In other words, at the same time Alabama, Arizona, Colorado, and Kansas are suing to overturn Obamacare as unconstitutional, officials in those states are helping to implement the same unconstitutional law.

The Post reports, without rebuttal, several myths about the states’ role under Obamacare. It refers three times to the “tight deadlines” states face under the law. (There are no deadlines. HHS has said that if states decline to create exchanges, they can change their minds later.) It claims, “If a state does not have a framework in place by 2013, the Department of Health and Human Services will come in and do the job itself.” (That’s highly questionable. Obamacare appropriates zero funds for federal exchanges and HHS has admitted it doesn’t have the money.) It quotes Kansas insurance regulator Linda Shepphard as saying, “There is no work being done to build an exchange in Kansas at this point.” (Well, which is it? Is Kansas doing “no work,” or is it “collaborating with the Obama administration”?) I’d say certain state officials got some ‘splaining to do.

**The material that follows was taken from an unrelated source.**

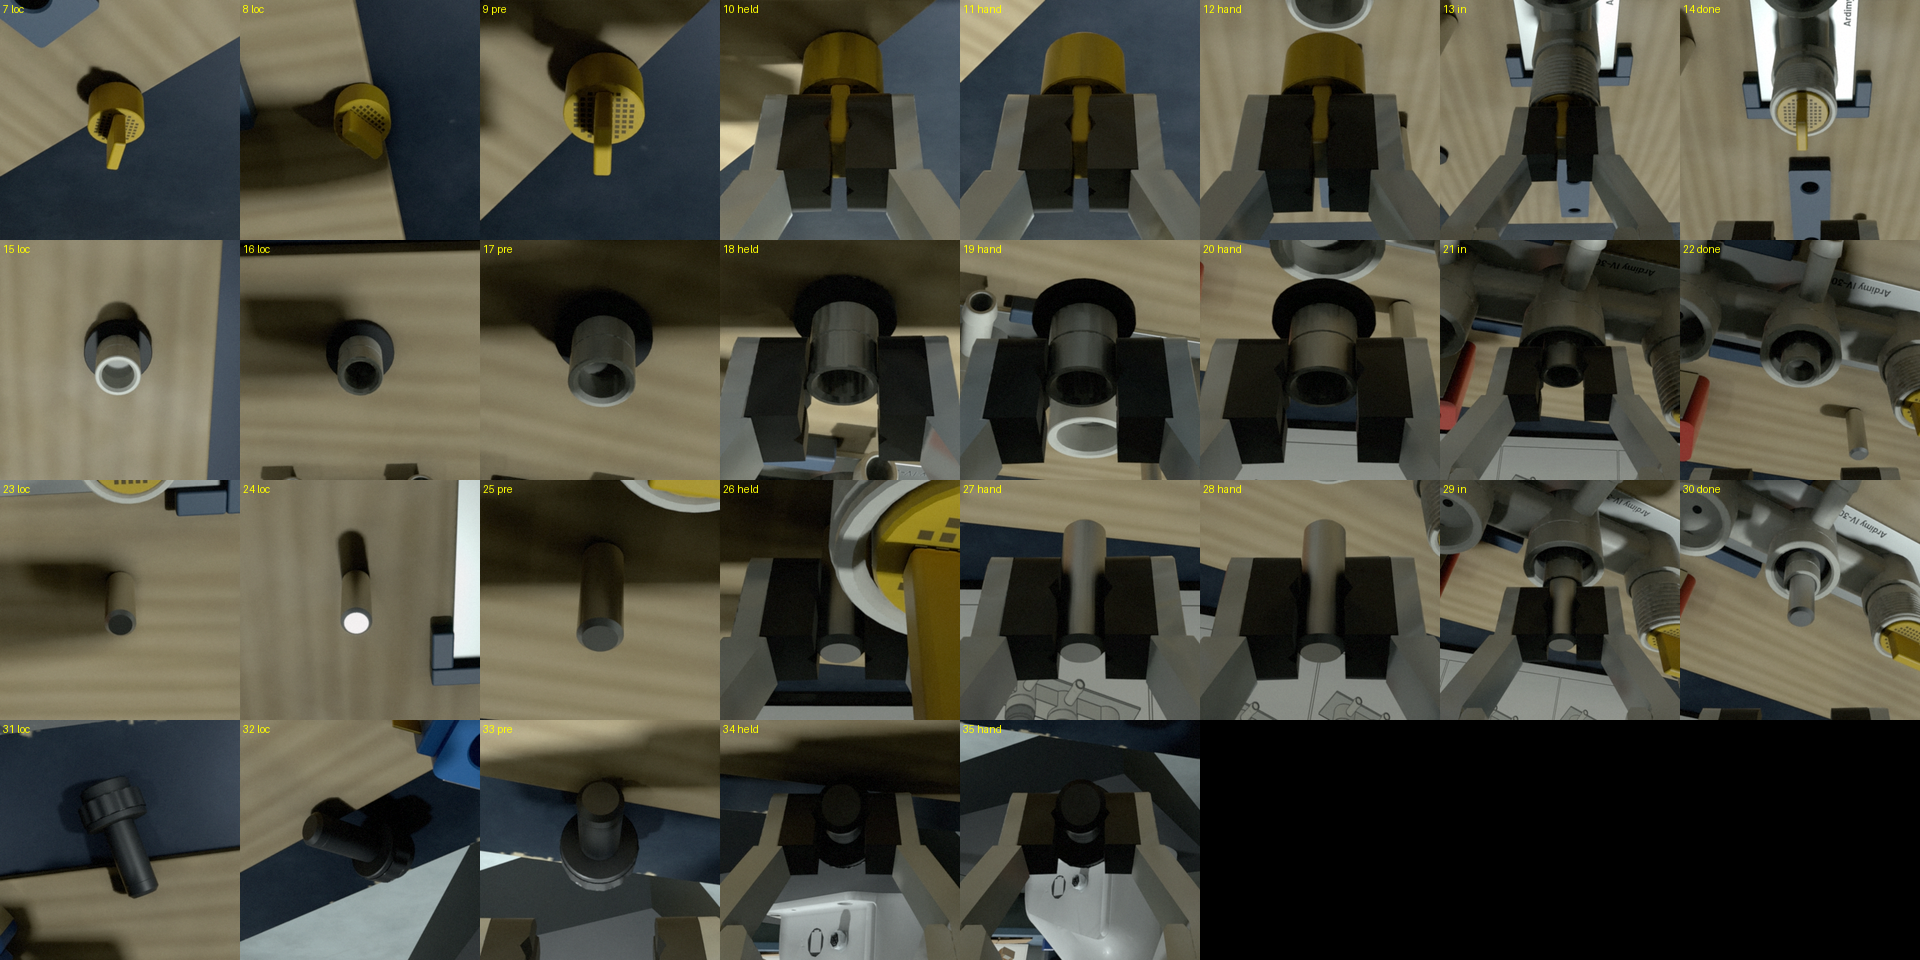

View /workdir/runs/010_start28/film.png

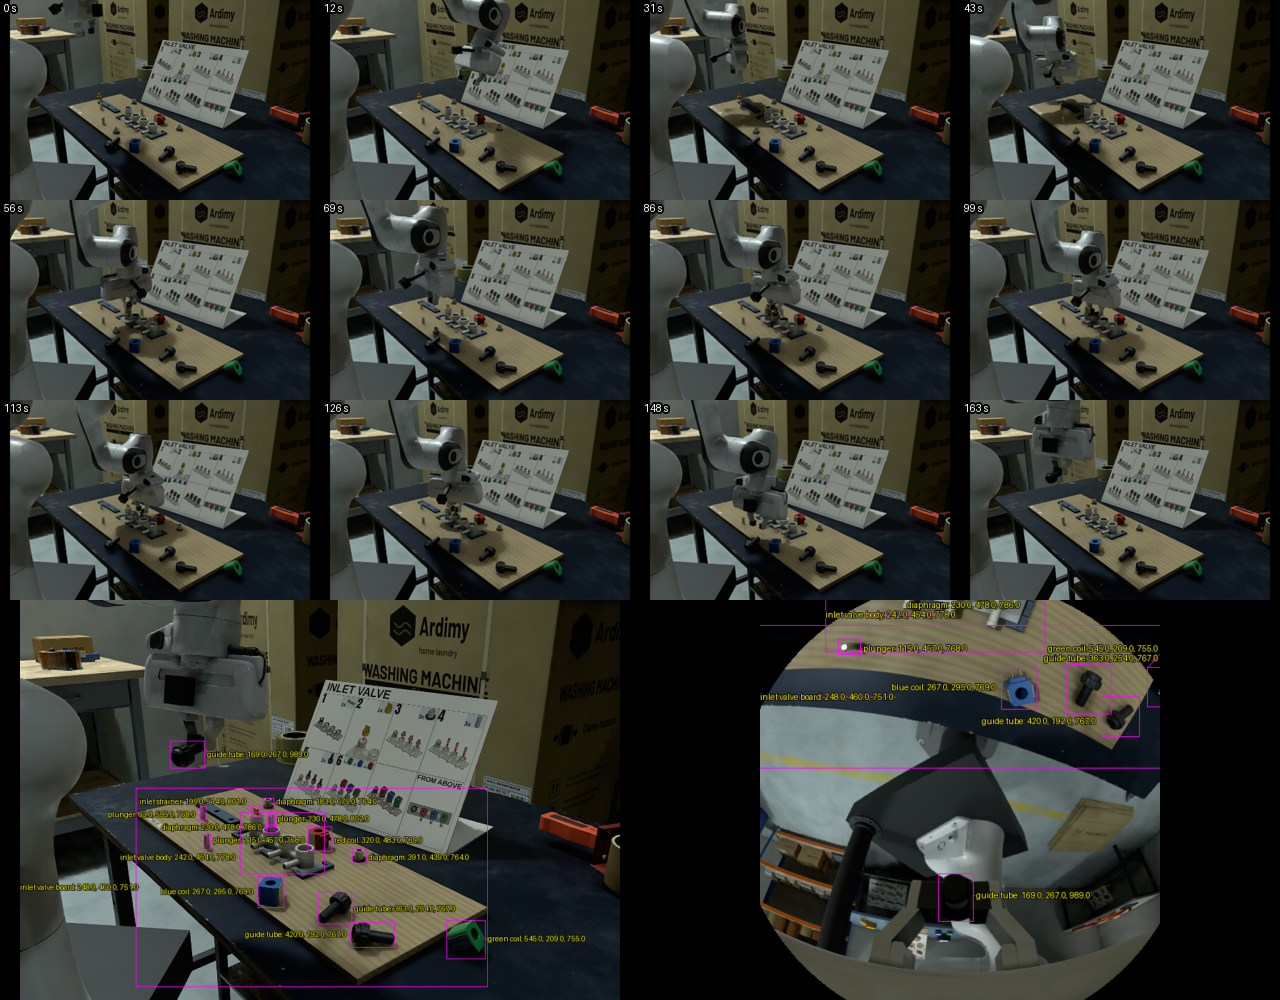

In the video below the jump, I explain to state officials why flatly refusing to create an Obamacare exchange is the best thing they can do for their states.

Why ObamaCare Won’t Help the Sick

The Financial Times published my letter to the editor [$]:

Sir, “Imminent ‘ObamaCare’ ruling poses challenge for Republicans” [$] (May 25) doesn’t quite capture my views when it reports that I believe “resurrecting protections for patients with pre-existing conditions would be wrong.” ObamaCare is wrong precisely because those provisions will not protect patients with pre-existing conditions.

Those “protections” are nothing more than government price controls that force carriers to sell insurance to the sick at a premium far below the cost of the claims they incur. As a result, whichever carrier attracts the most sick patients goes out of business. The ensuing race to the bottom will even harm sick Americans who currently have secure coverage.

The debate over ObamaCare is not between people who care and people who don’t care. It is between people who know how to help the sick, and those who don’t.